Estrela no Vazio Entupido

de médico e louco, todo mundo...

Cada louco com sua mania e é louco se reconhecendo. Tava eu no PAM - Pronto Atendimento - sessão de Raio X. Estranho! as pessoas que atendem lá não usam roupa branca. São gente "normal", sei lá... Sei que tava sentada, com um livro na mão, quando ela disse alguma coisa que eu nem entendi mas respondi "é" e sorri. Um sorriso é uma pequena chave. Ela continuou:
- Ta lendo é? ministério da cultura...Se fosse minha irmã tava lendo o Código Civil.
Comecei a ficar atenta ao que ela dizia. Tinha também um velho que falava sem parar do outro lado da sala, aquele papo saudoso de idoso, e a sala era pequena, todo mundo ouvia qualquer sussurro.
- Veio do que? Circular?
- Carona com meu pai...mas depois vou voltar de circular.
- Eu também vim com o pai... Tô acostumada a andar com o pai. Sou o peso pesado da família. Eu pesava 110 quilos, mas agora to com 80. Falei pro pastor que agora vou pedir pra Deus pra parar de emagrecer, já ta bom assim.
- Eita! o que você fez pra emagrecer tanto assim?
O médico trocou ou diminuiu os remédios que ela tomava pra epilepsia. Imagino que ela deve ter um monte de remédio, também confessou que já tomou todos de uma única vez...
Quando falava do Dr. X usava um tom manso, cantado, como quem busca um colo. Sabia que pra qualquer coisa que ela sentia teria um remédio. Entendi tanta coisa ali... dependência da doença, o poder que os médicos tem na vida das pessoas vulneráveis como ela. "Conheço isso aqui de olho fechado". Patricia, o nome dela, quando perguntei ela disse empolgada e me estendeu a mão num gesto charmoso "prazer!!"
Ela já foi mandada pro CAPS, já aceitou ser internada pra que não chamassem o bombeiro ou a polícia e o Samu, " esses não aguentam mais ver a minha cara" - imagino que ela já saiba o que é sair de casa amarrada...Falava de tanta coisa, mas principalmente que tudo que ela precisa (e o mundo inteiro) é de amor. Sabe como ela se diverte? Jogando truco na internet. Lá ela conhece pessoas e consegue conversar com o sexo oposto. Aprendeu olhando a irmã jogar, e as vezes passa o MSN pros caras que parecem legais e imagino que deve conversar mil coisas, a ponto da pessoa do outro lado  mandar uma dessas pra Patricia "você é louca" e sumir no mapa. Tudo que ela precisa é de umas carícias, um abraço quente, um ombro pra encostar. Quem não precisa disso? é todo mundo louco mesmo.  Tá com 25 anos e cuida da casa. Antes de entrar eu escutei ela falando: "não tô com pressa não. A minha roupa ta toda lá pra lavar, meu feijão pra cozinhar". Sarcástica. Falava pra quem será? Ela disse  que perto dos homens ela trava, não consegue falar. "sabe quando você tem tanta coisa pra falar que não sai nada, fica tudo aqui ó" - e apontou a garganta. Logo ela que gosta tanto de falar! Fomos juntas de volta pra casa.. Assim que ela entrou no ônibus puxou conversa com uma senhora que sentava no banco de trás.
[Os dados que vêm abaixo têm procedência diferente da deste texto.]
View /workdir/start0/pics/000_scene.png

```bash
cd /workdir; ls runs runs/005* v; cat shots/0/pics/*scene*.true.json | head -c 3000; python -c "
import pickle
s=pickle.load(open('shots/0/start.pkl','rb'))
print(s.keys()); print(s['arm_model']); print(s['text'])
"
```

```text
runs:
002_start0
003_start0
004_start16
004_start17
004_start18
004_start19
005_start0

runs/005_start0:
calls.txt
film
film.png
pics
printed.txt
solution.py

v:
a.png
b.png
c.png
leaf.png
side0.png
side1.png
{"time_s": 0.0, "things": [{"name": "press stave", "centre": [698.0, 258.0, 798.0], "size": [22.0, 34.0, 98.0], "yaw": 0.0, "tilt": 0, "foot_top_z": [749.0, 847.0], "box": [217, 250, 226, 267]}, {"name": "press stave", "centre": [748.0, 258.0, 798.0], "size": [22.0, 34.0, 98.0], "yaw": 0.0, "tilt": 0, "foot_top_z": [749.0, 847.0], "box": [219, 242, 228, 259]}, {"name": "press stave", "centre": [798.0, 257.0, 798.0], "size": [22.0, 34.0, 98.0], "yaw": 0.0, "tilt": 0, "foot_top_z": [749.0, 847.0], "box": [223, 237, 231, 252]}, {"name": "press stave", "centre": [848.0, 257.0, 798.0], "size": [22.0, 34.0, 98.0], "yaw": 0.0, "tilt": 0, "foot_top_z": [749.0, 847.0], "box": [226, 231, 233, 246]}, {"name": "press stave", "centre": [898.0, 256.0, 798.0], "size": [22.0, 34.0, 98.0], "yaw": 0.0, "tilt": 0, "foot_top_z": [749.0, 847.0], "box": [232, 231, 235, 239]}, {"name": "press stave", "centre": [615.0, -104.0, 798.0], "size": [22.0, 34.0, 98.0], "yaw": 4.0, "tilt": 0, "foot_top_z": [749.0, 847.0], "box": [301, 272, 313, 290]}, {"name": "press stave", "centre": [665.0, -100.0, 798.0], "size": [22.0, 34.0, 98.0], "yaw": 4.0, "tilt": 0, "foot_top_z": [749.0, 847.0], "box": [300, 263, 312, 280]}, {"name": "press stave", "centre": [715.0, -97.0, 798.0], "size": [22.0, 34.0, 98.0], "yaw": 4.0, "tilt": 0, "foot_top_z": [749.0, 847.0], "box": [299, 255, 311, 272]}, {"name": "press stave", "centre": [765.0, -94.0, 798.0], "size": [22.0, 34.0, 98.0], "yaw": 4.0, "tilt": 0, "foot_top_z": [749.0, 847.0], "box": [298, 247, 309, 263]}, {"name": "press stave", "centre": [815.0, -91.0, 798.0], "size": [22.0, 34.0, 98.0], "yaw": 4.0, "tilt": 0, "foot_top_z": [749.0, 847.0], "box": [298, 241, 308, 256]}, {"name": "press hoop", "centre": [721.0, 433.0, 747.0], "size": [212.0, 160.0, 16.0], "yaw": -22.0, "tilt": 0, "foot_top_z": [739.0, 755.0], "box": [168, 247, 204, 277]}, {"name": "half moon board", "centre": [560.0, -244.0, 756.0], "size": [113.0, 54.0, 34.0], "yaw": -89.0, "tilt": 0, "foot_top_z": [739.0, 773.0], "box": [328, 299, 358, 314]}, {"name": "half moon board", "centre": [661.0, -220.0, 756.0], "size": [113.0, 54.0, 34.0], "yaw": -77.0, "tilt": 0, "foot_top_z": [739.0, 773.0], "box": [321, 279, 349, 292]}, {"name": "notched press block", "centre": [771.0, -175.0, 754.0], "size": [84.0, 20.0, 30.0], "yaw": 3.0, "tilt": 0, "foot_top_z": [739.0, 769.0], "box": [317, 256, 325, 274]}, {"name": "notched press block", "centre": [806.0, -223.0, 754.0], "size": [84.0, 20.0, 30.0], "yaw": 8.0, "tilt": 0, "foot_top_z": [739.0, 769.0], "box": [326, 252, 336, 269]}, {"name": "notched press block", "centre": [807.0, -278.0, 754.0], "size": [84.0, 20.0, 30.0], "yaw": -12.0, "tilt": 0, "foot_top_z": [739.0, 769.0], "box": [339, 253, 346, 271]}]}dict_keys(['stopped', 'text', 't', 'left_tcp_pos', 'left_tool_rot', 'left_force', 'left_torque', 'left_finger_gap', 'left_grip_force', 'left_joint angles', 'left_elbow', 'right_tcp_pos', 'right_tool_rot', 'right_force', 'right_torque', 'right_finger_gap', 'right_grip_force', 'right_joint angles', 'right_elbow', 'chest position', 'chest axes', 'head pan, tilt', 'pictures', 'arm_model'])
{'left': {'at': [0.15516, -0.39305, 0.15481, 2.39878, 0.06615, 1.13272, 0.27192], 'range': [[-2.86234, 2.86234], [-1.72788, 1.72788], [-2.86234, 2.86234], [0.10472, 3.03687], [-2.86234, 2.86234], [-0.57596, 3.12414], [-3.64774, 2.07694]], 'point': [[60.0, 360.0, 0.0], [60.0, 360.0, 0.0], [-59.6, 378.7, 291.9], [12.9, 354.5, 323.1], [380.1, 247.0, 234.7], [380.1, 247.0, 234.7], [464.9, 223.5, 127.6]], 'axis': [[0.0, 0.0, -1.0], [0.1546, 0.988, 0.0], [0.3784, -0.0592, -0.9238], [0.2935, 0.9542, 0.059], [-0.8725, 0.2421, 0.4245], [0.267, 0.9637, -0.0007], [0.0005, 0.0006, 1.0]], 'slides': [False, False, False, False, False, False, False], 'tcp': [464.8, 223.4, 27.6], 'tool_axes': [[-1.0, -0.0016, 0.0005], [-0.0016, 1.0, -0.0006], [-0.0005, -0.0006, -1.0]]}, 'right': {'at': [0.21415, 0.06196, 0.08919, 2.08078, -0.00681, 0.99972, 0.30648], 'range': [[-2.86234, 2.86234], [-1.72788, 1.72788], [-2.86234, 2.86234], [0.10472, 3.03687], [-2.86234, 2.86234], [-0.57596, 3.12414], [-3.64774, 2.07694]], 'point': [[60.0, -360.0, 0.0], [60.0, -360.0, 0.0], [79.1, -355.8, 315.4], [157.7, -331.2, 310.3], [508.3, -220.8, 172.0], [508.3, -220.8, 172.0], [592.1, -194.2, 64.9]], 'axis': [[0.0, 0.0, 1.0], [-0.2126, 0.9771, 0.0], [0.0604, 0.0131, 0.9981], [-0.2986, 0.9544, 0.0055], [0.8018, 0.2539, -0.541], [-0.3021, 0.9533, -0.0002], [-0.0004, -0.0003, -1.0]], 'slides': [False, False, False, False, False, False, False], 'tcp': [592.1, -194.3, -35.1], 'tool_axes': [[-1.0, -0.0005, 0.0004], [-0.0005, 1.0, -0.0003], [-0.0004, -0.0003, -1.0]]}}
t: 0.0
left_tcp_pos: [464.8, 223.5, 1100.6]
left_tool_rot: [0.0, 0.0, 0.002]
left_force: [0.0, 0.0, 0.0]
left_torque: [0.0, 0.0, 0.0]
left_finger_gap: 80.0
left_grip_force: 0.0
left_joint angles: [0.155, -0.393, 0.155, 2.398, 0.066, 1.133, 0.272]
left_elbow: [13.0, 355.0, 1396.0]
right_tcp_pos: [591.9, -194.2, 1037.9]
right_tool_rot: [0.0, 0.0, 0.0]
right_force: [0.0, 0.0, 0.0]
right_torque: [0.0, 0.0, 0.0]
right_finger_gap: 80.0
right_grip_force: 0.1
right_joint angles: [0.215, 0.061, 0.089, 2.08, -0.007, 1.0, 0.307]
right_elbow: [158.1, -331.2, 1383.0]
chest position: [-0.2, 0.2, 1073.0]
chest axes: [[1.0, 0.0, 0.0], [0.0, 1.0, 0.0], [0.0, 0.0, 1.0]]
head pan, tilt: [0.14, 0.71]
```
Contou também que vai voltar a estudar, ia fazer EJA, igual ao pai dela  que perdeu os dedos numa serra circular e voltou a estudar aos 59 anos - "O pai ia fazer o quê? Acha que ele foi burro por voltar a estudar? Ele ia fazer o que sem mão?" E todo mundo toma remédio na família, pra alguma coisa psicológica, "ou morre de câncer".
-11 do 11 de 2011. É o dia que a gente vem buscar o exame.Olha só! é o fim do mundo mesmo!
É Patricia, é o fim, um dia isso vai acabar. Vai que do nada começa a chover flores cheirosas e do céus descem anjos embriagados e bailarinos, todos nus. E a gente também, as vestes arrancadas, a vergonha roubada para sempre e entramos na ciranda celestial pro infinito.